Mr. Angus Maclnnis (Vancouver-Kingsway):
Mr. Speaker, I wish to take advantage of this debate to say a few words on a particular phase of immigration matters that I have taken up with both the present minister and his predecessor. I am not going to go into the question of general policy now, but will deal with the policy of the department respecting certain people found more generally, I think, in the province of British Columbia.
The hon. member for Vancouver South (Mr. Philpott) referred to the East Indian residents of British Columbia, and I can save time by saying that I agree with what he said and support him fully in the points he raised. I wish to take up the case of other persons of Asian origin in Canada, the Chinese. It is just possible the hon. member for Vancouver South (Mr. Philpott) may have touched on this, too; I went out of the chamber while he was speaking, and I do not know.
I am sure the minister will know, even although he did not hold his present office at the time, that the Chinese benevolent association of British Columbia presented a brief concerning immigration laws and the citizenship act to his predecessor, the present Minister of Finance (Mr. Harris). I must say that I am in complete agreement with the association when they say they want to be put on the same basis as other residents in Canada in regard to immigration. I do not believe that is too much to ask.
I see the minister is paying attention, and he will find on page 3 of this brief-I am sure he has a copy of it on file-a request for modifications. Under that heading they say this:
As you know, the Chinese benevolent association has, on behalf of its members, long pressed and
still presses most strongly for the repeal of the discriminatory order in council P.C. 2115 and of the footnote thereto, and for the repeal of P.C. 2826 which replaces former orders in council P.C. 2743 and P.C. 4849. If, however, the total repeal of the aforementioned provisions of the immigration regulations is at this time impossible, we would petition for at least the following modifications to the immigration regulations.
I am not going to take up the time of the house by reading the modifications particularly requested. I do insist, however, that we should not have in this country two classes of citizens or even two classes of residents. What we do for a resident, let us say of Swedish nationality who is not a citizen, we should do for a resident of Chinese nationality, Japanese nationality, or East Indian nationality who is not a citizen. I feel the house will agree with me when I say that is not too much to ask.

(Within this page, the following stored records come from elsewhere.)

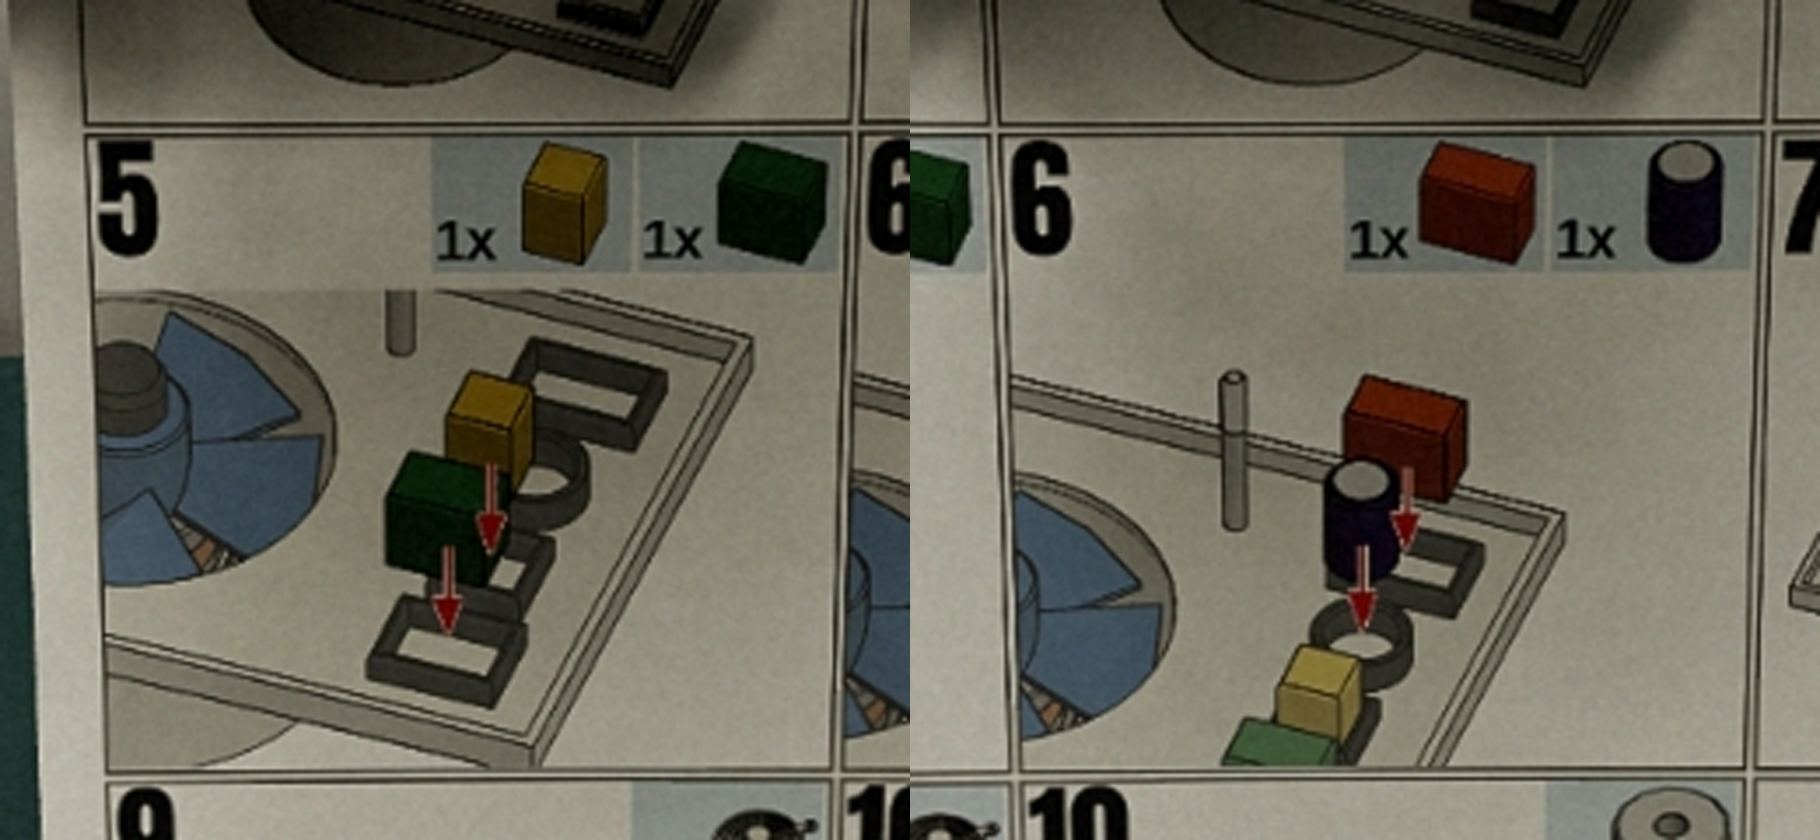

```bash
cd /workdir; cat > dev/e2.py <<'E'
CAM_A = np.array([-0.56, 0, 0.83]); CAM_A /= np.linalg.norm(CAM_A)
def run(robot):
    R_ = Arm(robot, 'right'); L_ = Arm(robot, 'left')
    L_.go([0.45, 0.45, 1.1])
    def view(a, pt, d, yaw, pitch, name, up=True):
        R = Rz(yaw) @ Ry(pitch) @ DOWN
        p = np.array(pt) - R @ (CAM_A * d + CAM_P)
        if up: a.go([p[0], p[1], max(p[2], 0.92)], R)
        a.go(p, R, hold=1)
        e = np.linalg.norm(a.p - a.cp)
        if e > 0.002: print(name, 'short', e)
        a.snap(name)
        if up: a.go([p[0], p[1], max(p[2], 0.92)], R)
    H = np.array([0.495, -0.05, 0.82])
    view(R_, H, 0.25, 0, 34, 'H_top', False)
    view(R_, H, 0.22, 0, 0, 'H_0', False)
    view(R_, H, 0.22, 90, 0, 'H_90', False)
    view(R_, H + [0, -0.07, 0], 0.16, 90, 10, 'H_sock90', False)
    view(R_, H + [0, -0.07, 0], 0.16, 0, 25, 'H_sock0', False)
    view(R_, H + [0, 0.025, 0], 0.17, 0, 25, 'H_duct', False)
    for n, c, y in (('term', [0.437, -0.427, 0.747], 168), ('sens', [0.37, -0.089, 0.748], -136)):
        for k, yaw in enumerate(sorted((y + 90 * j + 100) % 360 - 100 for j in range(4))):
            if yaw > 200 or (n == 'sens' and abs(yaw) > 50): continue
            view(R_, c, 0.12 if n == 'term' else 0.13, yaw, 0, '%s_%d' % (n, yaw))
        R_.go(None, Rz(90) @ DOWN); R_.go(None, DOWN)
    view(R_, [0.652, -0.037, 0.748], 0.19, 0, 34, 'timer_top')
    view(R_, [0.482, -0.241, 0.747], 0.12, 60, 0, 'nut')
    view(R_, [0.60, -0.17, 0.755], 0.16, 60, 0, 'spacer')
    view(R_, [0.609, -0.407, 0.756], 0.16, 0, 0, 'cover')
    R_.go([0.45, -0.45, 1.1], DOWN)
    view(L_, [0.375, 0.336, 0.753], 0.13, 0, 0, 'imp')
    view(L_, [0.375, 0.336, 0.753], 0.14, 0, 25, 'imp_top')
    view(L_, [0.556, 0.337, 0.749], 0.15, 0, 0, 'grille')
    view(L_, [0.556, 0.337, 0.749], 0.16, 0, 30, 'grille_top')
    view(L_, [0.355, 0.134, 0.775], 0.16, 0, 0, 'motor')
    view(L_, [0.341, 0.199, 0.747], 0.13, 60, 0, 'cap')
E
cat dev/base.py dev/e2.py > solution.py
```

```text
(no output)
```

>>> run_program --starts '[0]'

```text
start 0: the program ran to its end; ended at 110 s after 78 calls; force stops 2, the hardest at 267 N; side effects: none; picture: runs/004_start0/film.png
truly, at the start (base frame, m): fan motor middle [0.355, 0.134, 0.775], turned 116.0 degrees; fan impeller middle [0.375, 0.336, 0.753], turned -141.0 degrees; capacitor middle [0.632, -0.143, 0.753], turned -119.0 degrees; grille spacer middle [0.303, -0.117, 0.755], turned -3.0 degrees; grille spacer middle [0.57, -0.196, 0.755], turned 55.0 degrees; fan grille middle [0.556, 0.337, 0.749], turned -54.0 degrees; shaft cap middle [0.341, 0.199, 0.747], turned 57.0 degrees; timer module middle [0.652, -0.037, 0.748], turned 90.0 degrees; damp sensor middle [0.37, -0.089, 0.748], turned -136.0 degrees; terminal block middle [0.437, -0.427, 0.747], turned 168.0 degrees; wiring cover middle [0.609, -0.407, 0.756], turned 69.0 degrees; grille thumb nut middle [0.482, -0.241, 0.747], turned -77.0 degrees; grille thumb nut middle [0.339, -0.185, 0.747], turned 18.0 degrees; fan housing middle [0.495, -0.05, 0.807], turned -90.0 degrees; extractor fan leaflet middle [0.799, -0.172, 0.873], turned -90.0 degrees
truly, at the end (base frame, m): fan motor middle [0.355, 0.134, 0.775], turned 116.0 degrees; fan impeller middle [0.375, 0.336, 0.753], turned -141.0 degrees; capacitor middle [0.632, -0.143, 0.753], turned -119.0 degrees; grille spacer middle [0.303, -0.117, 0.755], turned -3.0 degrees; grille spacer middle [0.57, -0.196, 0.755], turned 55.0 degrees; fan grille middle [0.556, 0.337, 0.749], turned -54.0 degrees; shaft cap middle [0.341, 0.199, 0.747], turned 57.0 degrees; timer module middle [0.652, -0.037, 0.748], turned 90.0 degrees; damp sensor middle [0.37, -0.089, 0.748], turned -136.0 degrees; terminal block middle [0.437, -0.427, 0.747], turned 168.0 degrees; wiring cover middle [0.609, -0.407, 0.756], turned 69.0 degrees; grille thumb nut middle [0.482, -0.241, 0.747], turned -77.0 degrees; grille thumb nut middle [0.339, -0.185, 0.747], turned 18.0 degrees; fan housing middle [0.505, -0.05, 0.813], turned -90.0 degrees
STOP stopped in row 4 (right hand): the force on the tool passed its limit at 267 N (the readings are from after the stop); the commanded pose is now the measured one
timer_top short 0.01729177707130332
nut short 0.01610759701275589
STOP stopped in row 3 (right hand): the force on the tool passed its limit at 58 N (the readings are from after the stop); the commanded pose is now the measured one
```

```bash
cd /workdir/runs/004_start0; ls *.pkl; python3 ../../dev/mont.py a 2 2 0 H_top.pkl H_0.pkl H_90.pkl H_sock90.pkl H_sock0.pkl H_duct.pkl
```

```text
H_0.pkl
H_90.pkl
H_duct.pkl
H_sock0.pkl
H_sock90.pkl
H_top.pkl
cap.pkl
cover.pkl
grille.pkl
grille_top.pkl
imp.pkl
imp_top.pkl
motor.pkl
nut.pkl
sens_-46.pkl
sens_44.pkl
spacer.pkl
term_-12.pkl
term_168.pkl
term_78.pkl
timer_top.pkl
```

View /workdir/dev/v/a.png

Now I shall read the last request made by the Chinese benevolent association. I am going to say a few words about that, and then I shall conclude my remarks. This is clause (g) of the modifications the Chinese benevolent association would like to have made:
That in special cases or merit where circumstances of hardship exist, close relatives of Chinese Canadians such as parents, grandparents, brothers, sisters and stepchildren, and children not otherwise admissible because of their age, be allowed to immigrate to Canada at the discretion of the minister of citizenship and immigration.
The particular persons to whom I am going to refer do not fall within any of the particular relationships mentioned. During last winter it was brought to my attention by a person of Chinese nationality resident in Vancouver since 1910 that for a number of years he had been supporting two grandchildren in China. I believe the Minister of National Defence (Mr. Campney) has full knowledge of this case as well, because I discussed it with him. He told me he knew this gentleman, who is a merchant in Vancouver.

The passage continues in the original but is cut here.